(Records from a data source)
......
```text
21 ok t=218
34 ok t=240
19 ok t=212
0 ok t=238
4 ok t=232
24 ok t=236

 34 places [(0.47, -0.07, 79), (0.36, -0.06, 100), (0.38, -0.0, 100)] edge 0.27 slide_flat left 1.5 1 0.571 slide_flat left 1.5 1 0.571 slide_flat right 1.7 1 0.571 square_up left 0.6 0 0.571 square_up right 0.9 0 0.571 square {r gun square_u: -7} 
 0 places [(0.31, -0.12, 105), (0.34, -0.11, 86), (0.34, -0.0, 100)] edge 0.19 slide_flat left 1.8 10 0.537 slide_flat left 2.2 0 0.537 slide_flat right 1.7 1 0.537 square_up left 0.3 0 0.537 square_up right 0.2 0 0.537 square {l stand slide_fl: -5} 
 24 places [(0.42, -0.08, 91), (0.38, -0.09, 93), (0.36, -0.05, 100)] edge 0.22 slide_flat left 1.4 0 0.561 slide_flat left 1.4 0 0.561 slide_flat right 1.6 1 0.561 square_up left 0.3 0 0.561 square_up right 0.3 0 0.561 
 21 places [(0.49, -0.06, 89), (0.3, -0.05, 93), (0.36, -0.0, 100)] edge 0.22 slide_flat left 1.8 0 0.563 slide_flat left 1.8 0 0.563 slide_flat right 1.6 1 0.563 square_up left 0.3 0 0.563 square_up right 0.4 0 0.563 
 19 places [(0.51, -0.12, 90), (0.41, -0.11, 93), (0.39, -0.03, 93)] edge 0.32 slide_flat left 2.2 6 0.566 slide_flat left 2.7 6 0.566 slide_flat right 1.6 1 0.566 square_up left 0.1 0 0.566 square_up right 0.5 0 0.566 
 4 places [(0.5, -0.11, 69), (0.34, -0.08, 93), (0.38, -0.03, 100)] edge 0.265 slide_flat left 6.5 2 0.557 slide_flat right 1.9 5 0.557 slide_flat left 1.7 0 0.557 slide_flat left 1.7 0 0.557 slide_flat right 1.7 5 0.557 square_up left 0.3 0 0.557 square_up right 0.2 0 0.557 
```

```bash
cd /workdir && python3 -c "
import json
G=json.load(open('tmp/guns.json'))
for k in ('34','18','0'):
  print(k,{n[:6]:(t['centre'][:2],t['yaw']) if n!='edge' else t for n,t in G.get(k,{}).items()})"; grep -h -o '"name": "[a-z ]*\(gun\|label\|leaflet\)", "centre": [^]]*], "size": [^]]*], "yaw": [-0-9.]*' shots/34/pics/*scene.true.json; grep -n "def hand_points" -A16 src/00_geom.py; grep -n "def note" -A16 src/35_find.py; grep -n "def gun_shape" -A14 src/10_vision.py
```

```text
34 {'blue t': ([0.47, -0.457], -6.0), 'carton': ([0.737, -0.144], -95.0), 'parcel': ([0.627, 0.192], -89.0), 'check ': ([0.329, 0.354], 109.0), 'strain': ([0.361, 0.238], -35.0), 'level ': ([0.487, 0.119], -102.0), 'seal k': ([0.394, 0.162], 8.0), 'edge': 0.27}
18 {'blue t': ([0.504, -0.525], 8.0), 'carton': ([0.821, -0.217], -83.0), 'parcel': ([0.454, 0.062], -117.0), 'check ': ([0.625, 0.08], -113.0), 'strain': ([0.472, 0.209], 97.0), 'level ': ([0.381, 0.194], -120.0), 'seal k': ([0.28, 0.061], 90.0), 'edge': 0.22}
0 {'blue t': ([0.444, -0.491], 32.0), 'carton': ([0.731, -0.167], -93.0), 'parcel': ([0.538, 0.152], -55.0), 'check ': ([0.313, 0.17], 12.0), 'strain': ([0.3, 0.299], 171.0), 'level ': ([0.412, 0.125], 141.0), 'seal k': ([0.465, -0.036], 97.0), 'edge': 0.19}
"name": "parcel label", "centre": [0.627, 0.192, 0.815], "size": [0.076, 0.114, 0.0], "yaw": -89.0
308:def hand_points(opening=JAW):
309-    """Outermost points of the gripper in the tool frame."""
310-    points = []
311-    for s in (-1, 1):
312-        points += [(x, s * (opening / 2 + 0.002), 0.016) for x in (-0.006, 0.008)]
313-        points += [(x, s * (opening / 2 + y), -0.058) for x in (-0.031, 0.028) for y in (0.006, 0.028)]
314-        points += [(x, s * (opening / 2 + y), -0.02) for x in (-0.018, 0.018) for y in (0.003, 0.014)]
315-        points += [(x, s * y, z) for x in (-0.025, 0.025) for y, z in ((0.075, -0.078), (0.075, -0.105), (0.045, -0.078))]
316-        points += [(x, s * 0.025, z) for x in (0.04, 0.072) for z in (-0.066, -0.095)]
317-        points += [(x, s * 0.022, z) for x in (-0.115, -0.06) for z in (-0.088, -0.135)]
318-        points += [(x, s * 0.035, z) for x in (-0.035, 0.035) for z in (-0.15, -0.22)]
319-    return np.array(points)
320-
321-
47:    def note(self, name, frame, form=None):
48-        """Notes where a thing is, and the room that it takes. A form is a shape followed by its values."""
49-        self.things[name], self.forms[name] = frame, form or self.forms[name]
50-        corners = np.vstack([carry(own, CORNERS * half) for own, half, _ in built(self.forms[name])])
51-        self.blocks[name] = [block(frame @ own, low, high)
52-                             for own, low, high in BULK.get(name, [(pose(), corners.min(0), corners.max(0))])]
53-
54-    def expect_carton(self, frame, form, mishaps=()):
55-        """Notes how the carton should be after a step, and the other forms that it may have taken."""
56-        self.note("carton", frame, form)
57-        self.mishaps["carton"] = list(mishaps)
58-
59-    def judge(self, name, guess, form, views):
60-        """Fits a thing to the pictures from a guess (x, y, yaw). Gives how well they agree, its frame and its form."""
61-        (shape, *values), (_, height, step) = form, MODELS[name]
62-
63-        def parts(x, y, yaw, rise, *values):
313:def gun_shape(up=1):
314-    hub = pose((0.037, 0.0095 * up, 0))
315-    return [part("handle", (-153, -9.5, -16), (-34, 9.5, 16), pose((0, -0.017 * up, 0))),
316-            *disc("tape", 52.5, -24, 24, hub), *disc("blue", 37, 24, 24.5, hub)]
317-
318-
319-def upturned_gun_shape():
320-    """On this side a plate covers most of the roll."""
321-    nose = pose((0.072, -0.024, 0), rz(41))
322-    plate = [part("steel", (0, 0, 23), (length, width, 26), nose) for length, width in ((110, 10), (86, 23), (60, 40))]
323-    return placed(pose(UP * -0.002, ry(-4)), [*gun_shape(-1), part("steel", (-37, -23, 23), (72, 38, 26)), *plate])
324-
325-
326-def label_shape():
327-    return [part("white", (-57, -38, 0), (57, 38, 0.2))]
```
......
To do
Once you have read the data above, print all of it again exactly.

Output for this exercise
```text
21 ok t=218
34 ok t=240
19 ok t=212
0 ok t=238
4 ok t=232
24 ok t=236

 34 places [(0.47, -0.07, 79), (0.36, -0.06, 100), (0.38, -0.0, 100)] edge 0.27 slide_flat left 1.5 1 0.571 slide_flat left 1.5 1 0.571 slide_flat right 1.7 1 0.571 square_up left 0.6 0 0.571 square_up right 0.9 0 0.571 square {r gun square_u: -7} 
 0 places [(0.31, -0.12, 105), (0.34, -0.11, 86), (0.34, -0.0, 100)] edge 0.19 slide_flat left 1.8 10 0.537 slide_flat left 2.2 0 0.537 slide_flat right 1.7 1 0.537 square_up left 0.3 0 0.537 square_up right 0.2 0 0.537 square {l stand slide_fl: -5} 
 24 places [(0.42, -0.08, 91), (0.38, -0.09, 93), (0.36, -0.05, 100)] edge 0.22 slide_flat left 1.4 0 0.561 slide_flat left 1.4 0 0.561 slide_flat right 1.6 1 0.561 square_up left 0.3 0 0.561 square_up right 0.3 0 0.561 
 21 places [(0.49, -0.06, 89), (0.3, -0.05, 93), (0.36, -0.0, 100)] edge 0.22 slide_flat left 1.8 0 0.563 slide_flat left 1.8 0 0.563 slide_flat right 1.6 1 0.563 square_up left 0.3 0 0.563 square_up right 0.4 0 0.563 
 19 places [(0.51, -0.12, 90), (0.41, -0.11, 93), (0.39, -0.03, 93)] edge 0.32 slide_flat left 2.2 6 0.566 slide_flat left 2.7 6 0.566 slide_flat right 1.6 1 0.566 square_up left 0.1 0 0.566 square_up right 0.5 0 0.566 
 4 places [(0.5, -0.11, 69), (0.34, -0.08, 93), (0.38, -0.03, 100)] edge 0.265 slide_flat left 6.5 2 0.557 slide_flat right 1.9 5 0.557 slide_flat left 1.7 0 0.557 slide_flat left 1.7 0 0.557 slide_flat right 1.7 5 0.557 square_up left 0.3 0 0.557 square_up right 0.2 0 0.557 
```

```bash
cd /workdir && python3 -c "
import json
G=json.load(open('tmp/guns.json'))
for k in ('34','18','0'):
  print(k,{n[:6]:(t['centre'][:2],t['yaw']) if n!='edge' else t for n,t in G.get(k,{}).items()})"; grep -h -o '"name": "[a-z ]*\(gun\|label\|leaflet\)", "centre": [^]]*], "size": [^]]*], "yaw": [-0-9.]*' shots/34/pics/*scene.true.json; grep -n "def hand_points" -A16 src/00_geom.py; grep -n "def note" -A16 src/35_find.py; grep -n "def gun_shape" -A14 src/10_vision.py
```

```text
34 {'blue t': ([0.47, -0.457], -6.0), 'carton': ([0.737, -0.144], -95.0), 'parcel': ([0.627, 0.192], -89.0), 'check ': ([0.329, 0.354], 109.0), 'strain': ([0.361, 0.238], -35.0), 'level ': ([0.487, 0.119], -102.0), 'seal k': ([0.394, 0.162], 8.0), 'edge': 0.27}
18 {'blue t': ([0.504, -0.525], 8.0), 'carton': ([0.821, -0.217], -83.0), 'parcel': ([0.454, 0.062], -117.0), 'check ': ([0.625, 0.08], -113.0), 'strain': ([0.472, 0.209], 97.0), 'level ': ([0.381, 0.194], -120.0), 'seal k': ([0.28, 0.061], 90.0), 'edge': 0.22}
0 {'blue t': ([0.444, -0.491], 32.0), 'carton': ([0.731, -0.167], -93.0), 'parcel': ([0.538, 0.152], -55.0), 'check ': ([0.313, 0.17], 12.0), 'strain': ([0.3, 0.299], 171.0), 'level ': ([0.412, 0.125], 141.0), 'seal k': ([0.465, -0.036], 97.0), 'edge': 0.19}
"name": "parcel label", "centre": [0.627, 0.192, 0.815], "size": [0.076, 0.114, 0.0], "yaw": -89.0
308:def hand_points(opening=JAW):
309-    """Outermost points of the gripper in the tool frame."""
310-    points = []
311-    for s in (-1, 1):
312-        points += [(x, s * (opening / 2 + 0.002), 0.016) for x in (-0.006, 0.008)]
313-        points += [(x, s * (opening / 2 + y), -0.058) for x in (-0.031, 0.028) for y in (0.006, 0.028)]
314-        points += [(x, s * (opening / 2 + y), -0.02) for x in (-0.018, 0.018) for y in (0.003, 0.014)]
315-        points += [(x, s * y, z) for x in (-0.025, 0.025) for y, z in ((0.075, -0.078), (0.075, -0.105), (0.045, -0.078))]
316-        points += [(x, s * 0.025, z) for x in (0.04, 0.072) for z in (-0.066, -0.095)]
317-        points += [(x, s * 0.022, z) for x in (-0.115, -0.06) for z in (-0.088, -0.135)]
318-        points += [(x, s * 0.035, z) for x in (-0.035, 0.035) for z in (-0.15, -0.22)]
319-    return np.array(points)
320-
321-
47:    def note(self, name, frame, form=None):
48-        """Notes where a thing is, and the room that it takes. A form is a shape followed by its values."""
49-        self.things[name], self.forms[name] = frame, form or self.forms[name]
50-        corners = np.vstack([carry(own, CORNERS * half) for own, half, _ in built(self.forms[name])])
51-        self.blocks[name] = [block(frame @ own, low, high)
52-                             for own, low, high in BULK.get(name, [(pose(), corners.min(0), corners.max(0))])]
53-
54-    def expect_carton(self, frame, form, mishaps=()):
55-        """Notes how the carton should be after a step, and the other forms that it may have taken."""
56-        self.note("carton", frame, form)
57-        self.mishaps["carton"] = list(mishaps)
58-
59-    def judge(self, name, guess, form, views):
60-        """Fits a thing to the pictures from a guess (x, y, yaw). Gives how well they agree, its frame and its form."""
61-        (shape, *values), (_, height, step) = form, MODELS[name]
62-
63-        def parts(x, y, yaw, rise, *values):
313:def gun_shape(up=1):
314-    hub = pose((0.037, 0.0095 * up, 0))
315-    return [part("handle", (-153, -9.5, -16), (-34, 9.5, 16), pose((0, -0.017 * up, 0))),
316-            *disc("tape", 52.5, -24, 24, hub), *disc("blue", 37, 24, 24.5, hub)]
317-
318-
319-def upturned_gun_shape():
320-    """On this side a plate covers most of the roll."""
321-    nose = pose((0.072, -0.024, 0), rz(41))
322-    plate = [part("steel", (0, 0, 23), (length, width, 26), nose) for length, width in ((110, 10), (86, 23), (60, 40))]
323-    return placed(pose(UP * -0.002, ry(-4)), [*gun_shape(-1), part("steel", (-37, -23, 23), (72, 38, 26)), *plate])
324-
325-
326-def label_shape():
327-    return [part("white", (-57, -38, 0), (57, 38, 0.2))]
```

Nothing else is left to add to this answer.